Menanggapi maraknya perdagangan margasatwa dipesisir pantai Labuhanbatu, Ketua  Yayasan Konservasi Bumi Lestari Indonesia Kabupaten Labuhanbatu, Haray Sam Munthe melalui selulernya, Senin (25/9/2017) mengatakan, perusahaan perkebunan harus bertanggung-jawab terhadap satwa-satwa yang ada didalam areal perkebunannya serta berkewajiban membuat hutan mikro sebagai rumah bagi berbagai jenis satwa  serta melakukan pendataan, monitoring serta patrol terhadap satwa yang ada didalam areal kebun.   

“Perusahaan harus bertanggungjawab terhadap keberlangsungan berbagai jenis satwa serta berkewajiban buat hutan mikro,” terang penggiat lingkungan itu.

Pihaknya berharap, Polres Labuhanbatu melakukan tindakan terhadap para pelaku perniagaan satwa yang sedang terjadi guna menghindari kepunahan spesiesnya.          

Kanit Ekonomi Polres Labuhanbatu, Iptu Gali Ramadhan ketika dimintai komentar melalui selularnya, Selasa (26/9/2017) kepada wartawan mengatakan, pihaknya akan menindak lanjuti.

Ia mengaku masih di Medan, namun akan segera pulang karena tugas-tugas yang sudah menanti. “Saya masih di Medan, malam ini pulang, akan ditindaklanjuti, makasih infonya, pak,”katanya mengakhiri.          

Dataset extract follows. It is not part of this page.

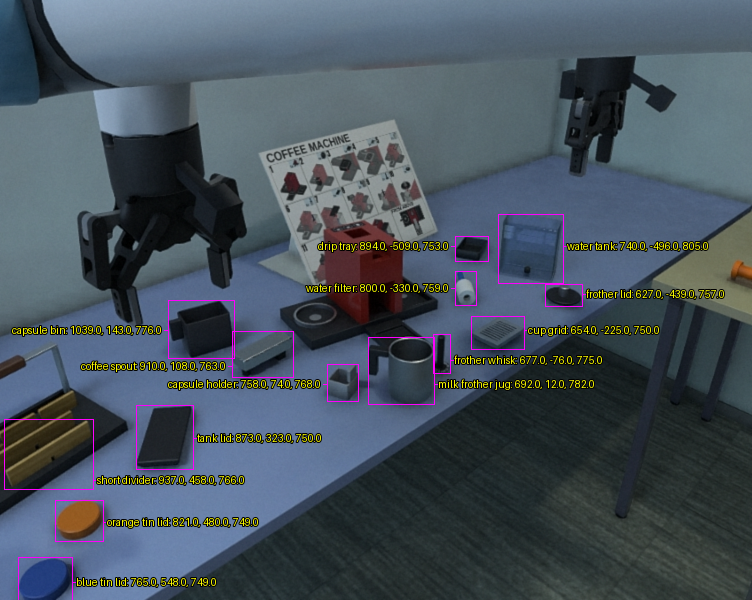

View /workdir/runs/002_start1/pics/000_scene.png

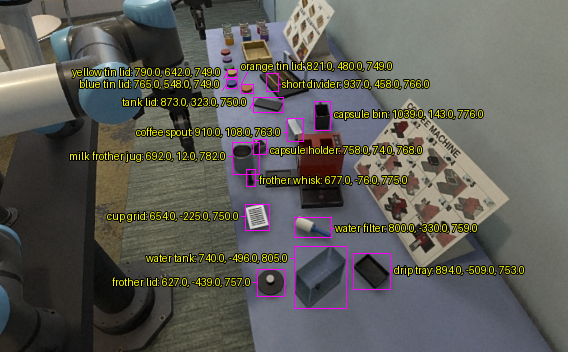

Sebagaimana diketahui, para makelar margasatwa itu sudah lama beroperasi, seperti yang berada di Kelurahan Negeri Baru, Dusun Bangun Sari, di Desa Negerilama Seberang, Dusun Alfajar, Kecamatan Bilah Hilir juga di Simpang Ajamu, Kecamatan Panai Hulu, diketahui berinisial A.